Responsabilidade fiscal
Para o diretor-presidente do CLP, Tadeu Barros, a pesquisa mostra aos candidatos que não há espaço para "achismos" na elaboração de políticas públicas. "A gente quer políticas públicas baseadas em dados e evidências, não quer achismos. A gente quer olhar para indicadores, metas, quer ver como a população está sendo atendida com políticas públicas consistentes. E o que a gente não mede, não qualifica", disse ele.
O primeiro passo para construção de uma política pública é, segundo Barros, buscar solidez fiscal. Na apresentação do relatório, durante o encontro do Conselho Nacional de Secretários de Planejamento (Conseplan), em Brasília, essa questão foi defendida por todos os debatedores. "O primeiro passo para uma política pública bem construída é olhar para a solidez fiscal, independentemente de ideologia. É preciso arrumar a casa", apontou o executivo.

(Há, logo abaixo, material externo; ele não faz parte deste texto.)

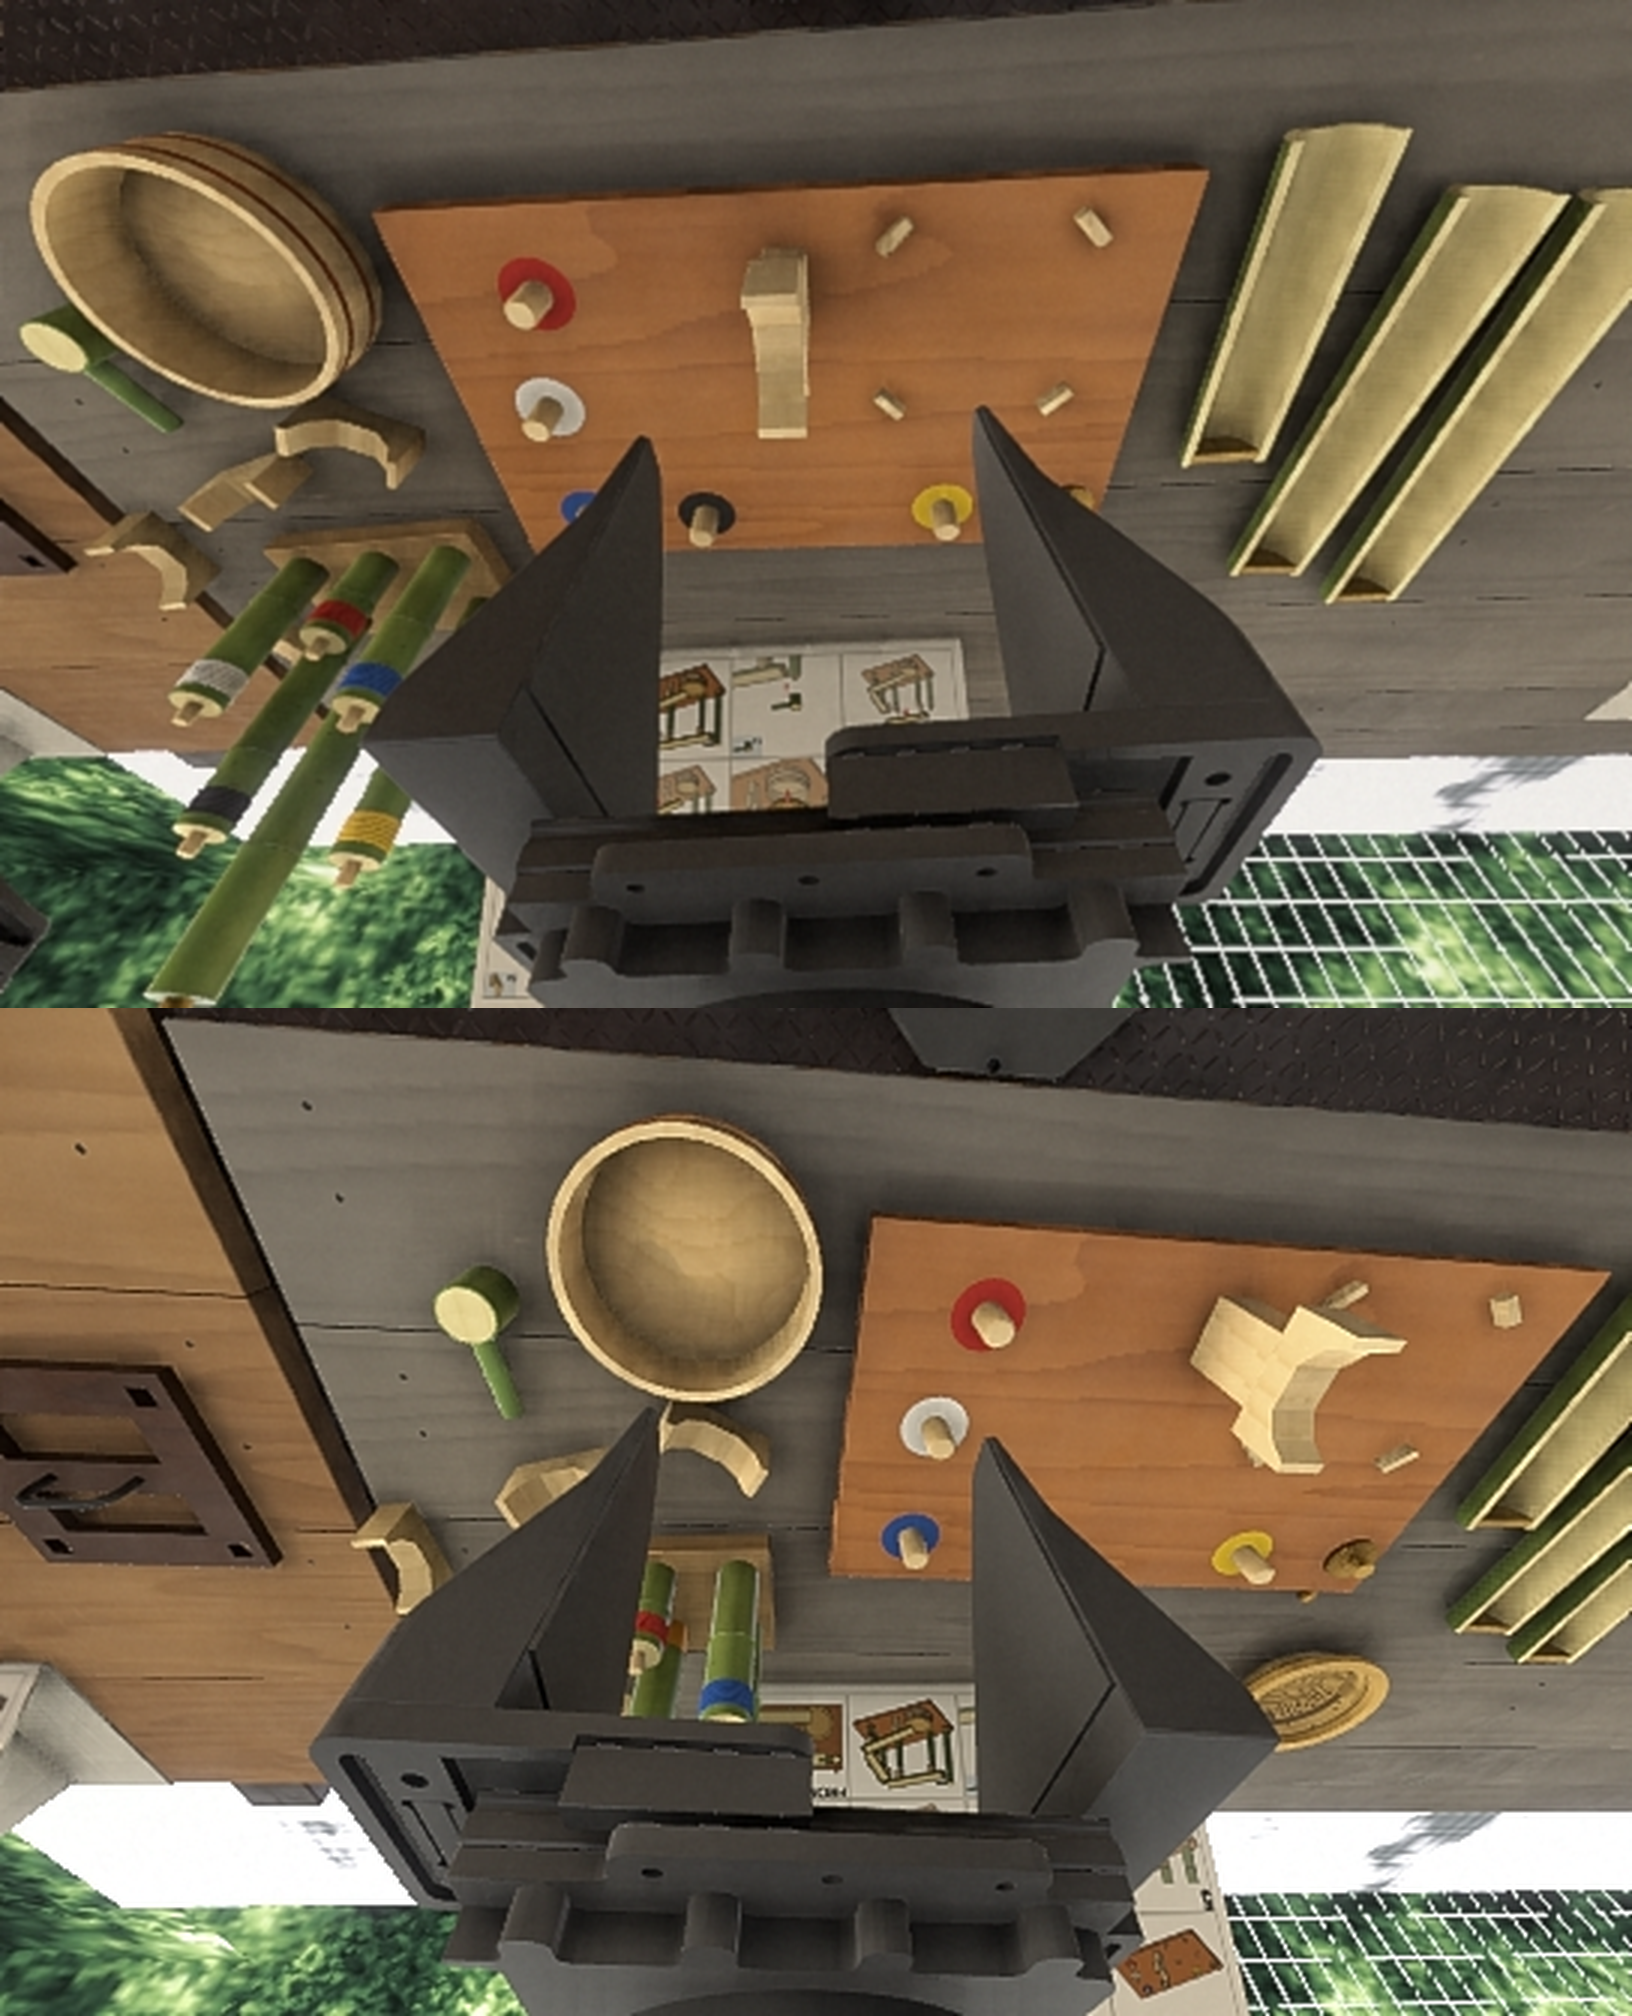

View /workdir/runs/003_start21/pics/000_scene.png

O ex-governador da Paraíba João Azevedo (PSB) — que, nos últimos sete anos e meio de governo (ele desincompatibilizou-se em abril para disputar o Senado), levou o estado ao 3º lugar no ranking de economia — reforçou a recomendação aos futuros postulantes a governador para não relaxar com a responsabilidade no trato das contas públicas. "Esse é um pilar fundamental para qualquer gestão porque a capacidade de investimento de um estado está associada à gestão fiscal", disse o ex-governador. "Enquanto a Paraíba cuida de computação quântica (em um projeto de parceria com a China para desenvolvimento da nova tecnologia), tem que cuidar, também, do cidadão que ainda não tem uma torneira de água na sua casa. Ter o controle do custeio do estado, então, é fundamental, tudo é fruto da gestão", concluiu o ex-governador.